Offen ausgesprochen wurde es nicht, aber ein Verdacht steht im Raum: Wurde der Luftreinhalte- und Aktionsplan für die Stadt Osnabrück, der den Lokalpolitikern seit ein paar Wochen vorliegt, nicht mit der dafür notwendigen Sorgfalt erstellt?

AFP

Immerhin sind rund 77.000 Pendler davon betroffen, wenn auf Basis des mehr als 100 Seiten umfassenden Dokuments zukünftig Maßnahmen ergriffen werden, die weite Teile der Bevölkerung massiv in ihrer individuellen Mobilität beschränkt werden.

Sollte am 27. Februar (ursprünglich für heute geplant) das Bundesverwaltungsgericht für Dieselfahrverbote urteilen, bekommt das vorliegende Dokument einen hohen politischen Stellenwert.

Präsentation suggerierte Schadstoffüberschreitungen

Am Augenfälligsten – inzwischen vom beauftragten Institut „LK Argus“ jedoch korrigiert – waren Fehler in einer begleitenden Präsentation, die den Lokalpolitikern zusammen mit dem umfangreichen Dokument vorgestellt wurde.

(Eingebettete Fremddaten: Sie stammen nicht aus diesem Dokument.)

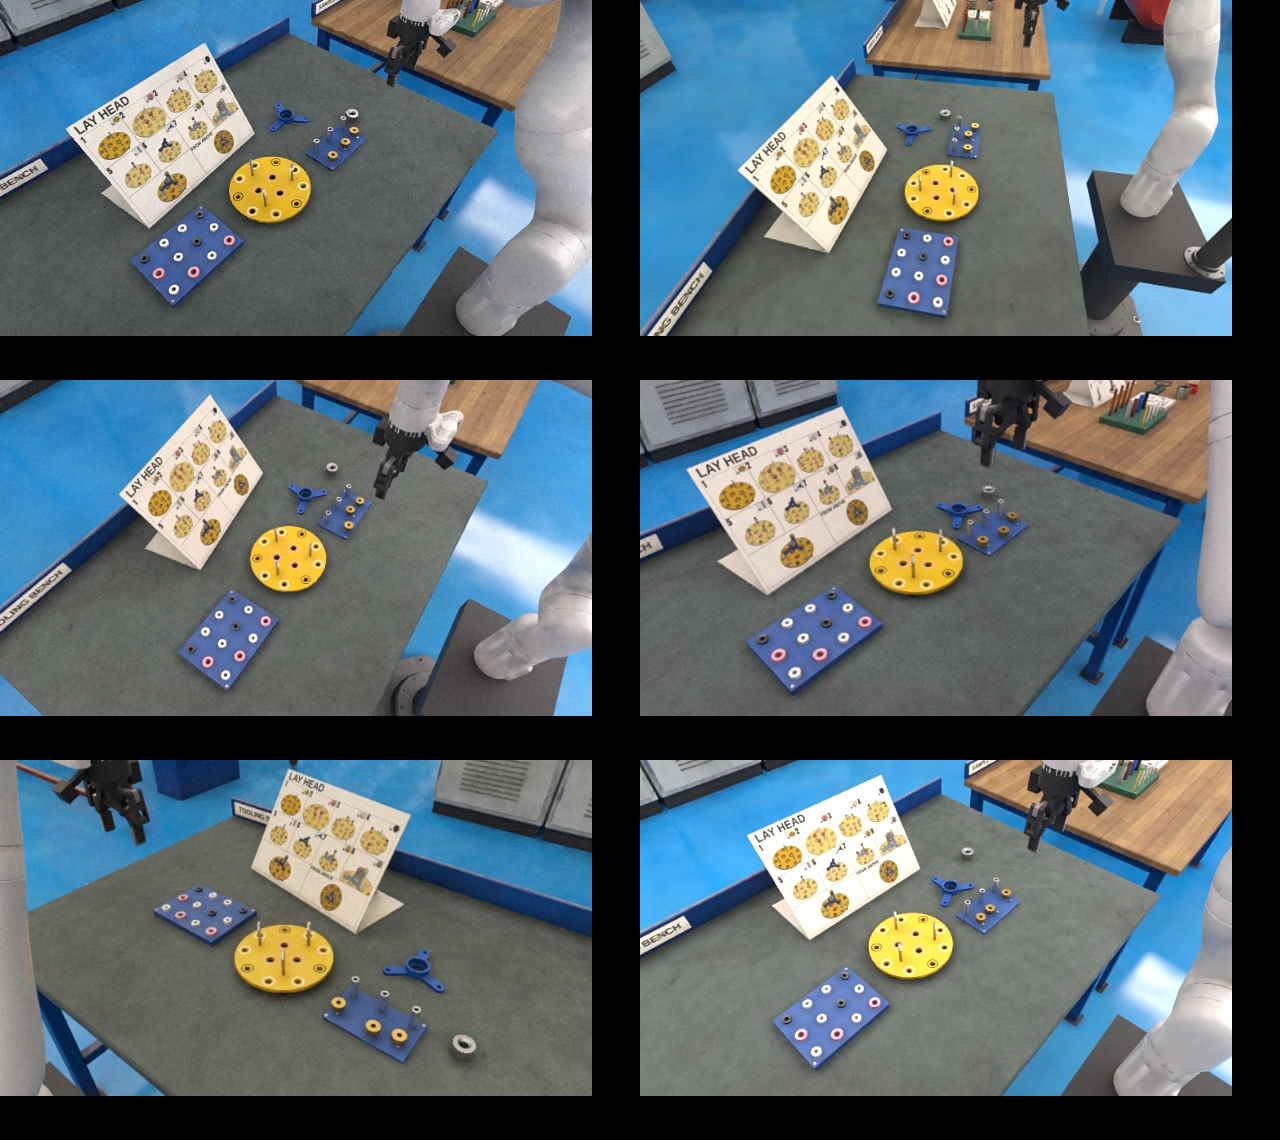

Mit einem warnenden „rot“ wurden auf der Folie 12 alle die Schadstoffwerte optisch hervorgehoben, die nach Meinung des Instituts kritisch sind, „grün“ die innerhalb der Grenzwerte liegenden Werte und „orange“, was im Grenzbereich lag.
Gleich auf den ersten Blick fiel dabei auf: Ein für den Individualverkehr geöffneter Neumarkt sorgt für deutlich mehr rote, also gefährliche Messwerte. Dass dabei der Wert „39“ mal orange (Szenario: gesperrter Neumarkt) und mal rot (offener Neumarkt) hervorgehoben war, wurde erst nach der letzten Sitzung des Stadtentwicklungsausschusses mit einer nachgeschobenen Korrektur aus der Welt geschafft. Da hatten die ehrenamtlichen Politiker sich aber schon ein Bild gemacht. „Das viele rot auf den Folien hat schon einige Regenbogenpolitiker beeindruckt“, so Dr. Steffen Grüner vom Bund Osnabrücker Bürger (BOB) bei einem Pressetermin am Donnerstagnachmittag.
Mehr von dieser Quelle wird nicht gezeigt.